The 12WBT is only in pre-season; I'm trying to use this time to really get in the right headspace and iron out any hiccups. Mostly working on the food, because with my partner away and school not back for another week and a half, it's hard to get any exercise more strenuous than just walking and playing with the kids. I pulled out the Wii Fit for 40 minutes, but still only burned just under 200 calories - it just really doesn't burn that many.
So, what are my biggest issues with food?
First things first
Breakfast. Even when I was very fit as a teen, breakfast was an issue for me. I don't like the typical easy breakfast foods (cereal, toast) and I just don't feel like eating in the morning. I'm one of those people that could go right through until about 2pm hardly eating anything - of course the problem there is firstly that my metabolism wasn't getting kick-started, and secondly that I ate heaps at night to make up for it.

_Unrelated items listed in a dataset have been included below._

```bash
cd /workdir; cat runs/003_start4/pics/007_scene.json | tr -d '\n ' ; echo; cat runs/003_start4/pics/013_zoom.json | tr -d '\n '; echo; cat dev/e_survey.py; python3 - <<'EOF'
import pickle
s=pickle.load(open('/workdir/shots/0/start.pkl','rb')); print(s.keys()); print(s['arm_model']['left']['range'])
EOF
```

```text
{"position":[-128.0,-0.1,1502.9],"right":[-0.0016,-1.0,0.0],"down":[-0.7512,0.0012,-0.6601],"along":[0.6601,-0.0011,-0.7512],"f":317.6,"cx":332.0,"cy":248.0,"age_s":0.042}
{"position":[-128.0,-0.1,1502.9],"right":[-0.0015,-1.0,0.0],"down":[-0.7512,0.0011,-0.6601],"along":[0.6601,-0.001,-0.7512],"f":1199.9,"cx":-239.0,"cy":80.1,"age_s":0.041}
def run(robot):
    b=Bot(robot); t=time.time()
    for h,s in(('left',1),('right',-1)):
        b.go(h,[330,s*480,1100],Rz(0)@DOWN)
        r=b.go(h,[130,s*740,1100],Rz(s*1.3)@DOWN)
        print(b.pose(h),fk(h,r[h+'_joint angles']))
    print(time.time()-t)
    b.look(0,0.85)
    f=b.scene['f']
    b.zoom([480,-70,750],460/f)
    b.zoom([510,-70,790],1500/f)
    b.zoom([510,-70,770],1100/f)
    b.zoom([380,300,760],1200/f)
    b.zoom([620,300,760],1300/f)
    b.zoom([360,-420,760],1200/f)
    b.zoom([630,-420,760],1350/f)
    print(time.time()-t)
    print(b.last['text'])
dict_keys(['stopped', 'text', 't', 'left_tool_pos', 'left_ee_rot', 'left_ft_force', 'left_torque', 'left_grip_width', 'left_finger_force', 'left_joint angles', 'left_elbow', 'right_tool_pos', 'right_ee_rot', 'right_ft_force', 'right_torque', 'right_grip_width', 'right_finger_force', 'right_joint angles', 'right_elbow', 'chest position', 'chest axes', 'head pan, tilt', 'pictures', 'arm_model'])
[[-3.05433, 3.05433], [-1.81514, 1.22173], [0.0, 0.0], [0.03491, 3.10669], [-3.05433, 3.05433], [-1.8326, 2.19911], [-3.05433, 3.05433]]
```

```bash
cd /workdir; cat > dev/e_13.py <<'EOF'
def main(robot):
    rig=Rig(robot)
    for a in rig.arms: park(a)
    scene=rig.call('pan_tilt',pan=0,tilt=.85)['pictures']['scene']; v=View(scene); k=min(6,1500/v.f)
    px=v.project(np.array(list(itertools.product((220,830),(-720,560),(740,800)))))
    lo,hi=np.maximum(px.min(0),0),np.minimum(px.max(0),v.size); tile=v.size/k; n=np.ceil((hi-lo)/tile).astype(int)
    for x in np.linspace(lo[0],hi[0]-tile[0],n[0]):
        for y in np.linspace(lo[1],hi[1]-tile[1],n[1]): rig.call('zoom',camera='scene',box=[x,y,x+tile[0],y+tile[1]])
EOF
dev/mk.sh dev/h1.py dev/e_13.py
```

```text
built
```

I'm working on it. I have my breakfasts planned, and I will make them, even though that means getting up earlier. I'll pick a couple that are easiest for me, and use them over and over. If all else fails, I'll boil an egg and grab a piece of fruit.
I suffer from social anxiety. I am one of those people who hangs out by the food table at a gathering, because if I'm eating, I don't have to talk to people. Plus, the people I socialise with make awesome food, and most of it is healthy-ish, in that it's home-made from real, wholefood ingredients. Healthy in small doses, not if I eat five of those muffins even if they *are* made with wholemeal flour, nuts and minimal sugar.
What am I going to do about it? I haven't worked that out yet. I guess it is time to push beyond that comfort zone, to stay away from the food table and work on striking up conversations.
Fear of failure
I don't want to say "I am changing the way I eat", or "I am going to lose weight", because what if I don't? Everyone will know I've failed!
This blog is that work in progress! I've told my partner and some friends that I am doing this. Hopefully that is enough.
It all comes down to this in the end
Night times are my downfall. I am - no, wait, I was, an emotional eater. All the stresses add up and when I finally get all the children to bed, that is MY time, and I need to reward myself ... by eating. Eating the things that I don't want the children to eat or to see me eating.
Well, while my partner is away, there won't be any late-night shop runs to buy junk, so if there's no junk in the house, I can't eat it. It's not as simple as that, because I could eat six pieces of toast and that would still be a bad thing. Hell, I have a Thermomix, I could make custard in seven minutes with virtually no effort.
But, I won't. I just won't.
Tonight I hopped on the Wii instead. So, even if I only burned 200 calories, I didn't take any in, which is a huge thing for me. I have a deadline on Friday morning so it's not bedtime yet, but I will not eat. I am not hungry (that is the truth! It's all habit).